24 February 2020
LeetCode(99) -- 137, 138, 139
by Jerry Zhang
P137. Single Number II (Medium)
Given a non-empty array of integers, every element appears three times except for one, which appears exactly once. Find that single one.
Note:
Your algorithm should have a linear runtime complexity.
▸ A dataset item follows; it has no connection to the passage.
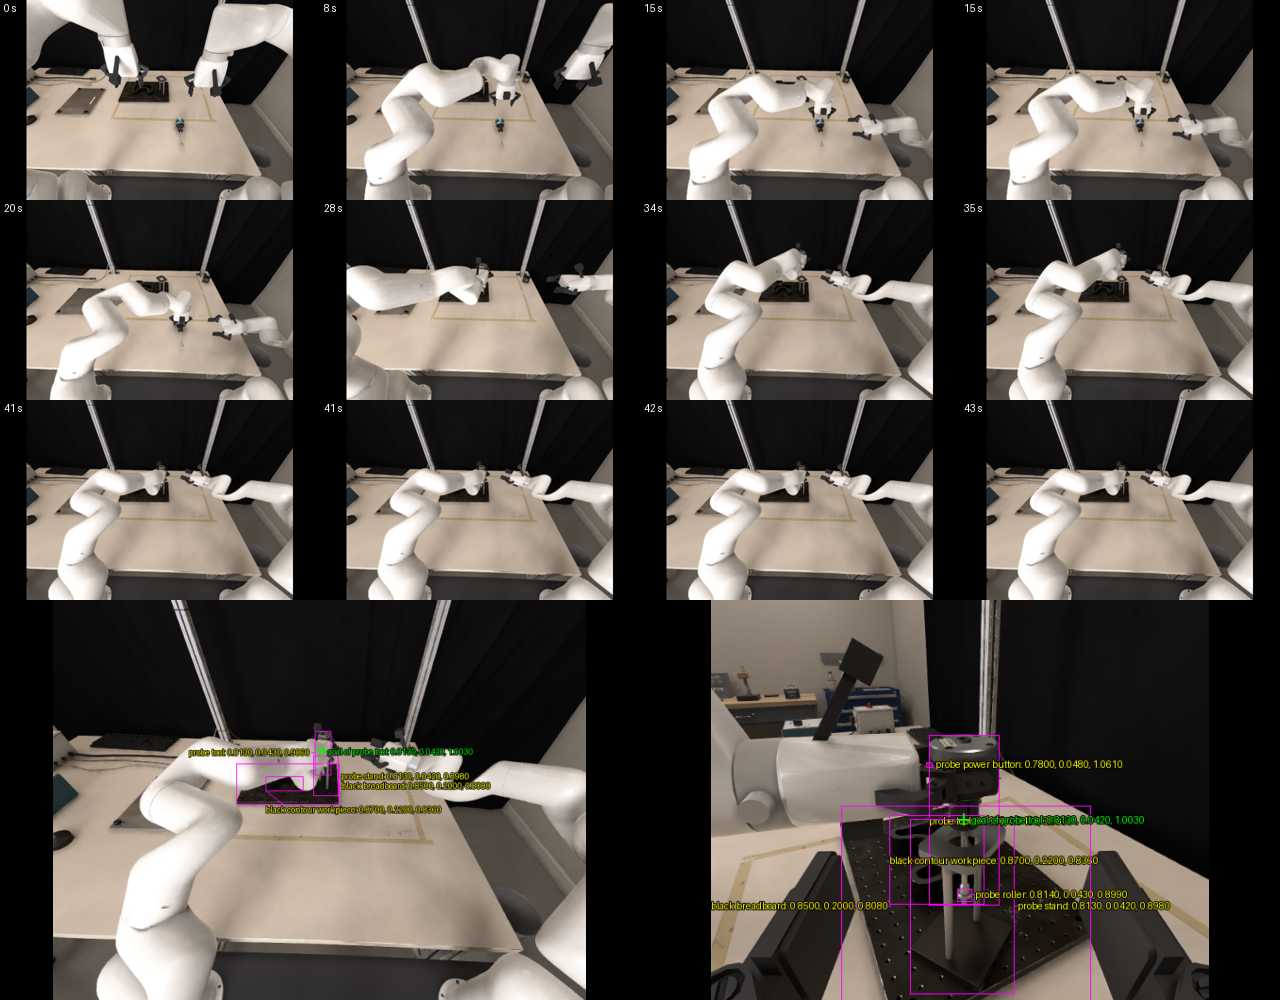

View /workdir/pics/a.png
Could you implement it without using extra memory?
My Solution
class Solution {
public int singleNumber(int[] nums) {
HashSet<Integer> set = new HashSet<>();
HashSet<Integer> repeated = new HashSet<>();
for (int num : nums) {
if (set.contains(num)) {
set.remove(num);
repeated.add(num);
} else if (!repeated.contains(num)) {
set.add(num);
}
}
for (Integer integer : set) {
return integer;
}
return 0;
}
}
42% 两个set,效率比较低。
Solution
Approach 1: HashSet
class Solution {
public int singleNumber(int[] nums) {
Set<Long> set = new HashSet<>();
long sumSet = 0, sumArray = 0;
for(int n : nums) {
sumArray += n;
set.add((long)n);
}
for(Long s : set) sumSet += s;
return (int)((3 * sumSet - sumArray) / 2);
}
}
Approach 2: HashMap
class Solution {
public int singleNumber(int[] nums) {
HashMap<Integer, Integer> hashmap = new HashMap<>();
for (int num : nums)
hashmap.put(num, hashmap.getOrDefault(num, 0) + 1);
for (int k : hashmap.keySet())
if (hashmap.get(k) == 1) return k;
return -1;
}
}
Approach 3: Bitwise Operators : NOT, AND and XOR
class Solution {
public int singleNumber(int[] nums) {
int seenOnce = 0, seenTwice = 0;
for (int num : nums) {
// first appearence:
// add num to seen_once
// don't add to seen_twice because of presence in seen_once
// second appearance:
// remove num from seen_once
// add num to seen_twice
// third appearance:
// don't add to seen_once because of presence in seen_twice
// remove num from seen_twice
seenOnce = ~seenTwice & (seenOnce ^ num);
seenTwice = ~seenOnce & (seenTwice ^ num);
}
return seenOnce;
}
}
看着答案一步一步能明白结果,但为什么这么做,就只能死记硬背了。
P138. Copy List with Random Pointer (Medium)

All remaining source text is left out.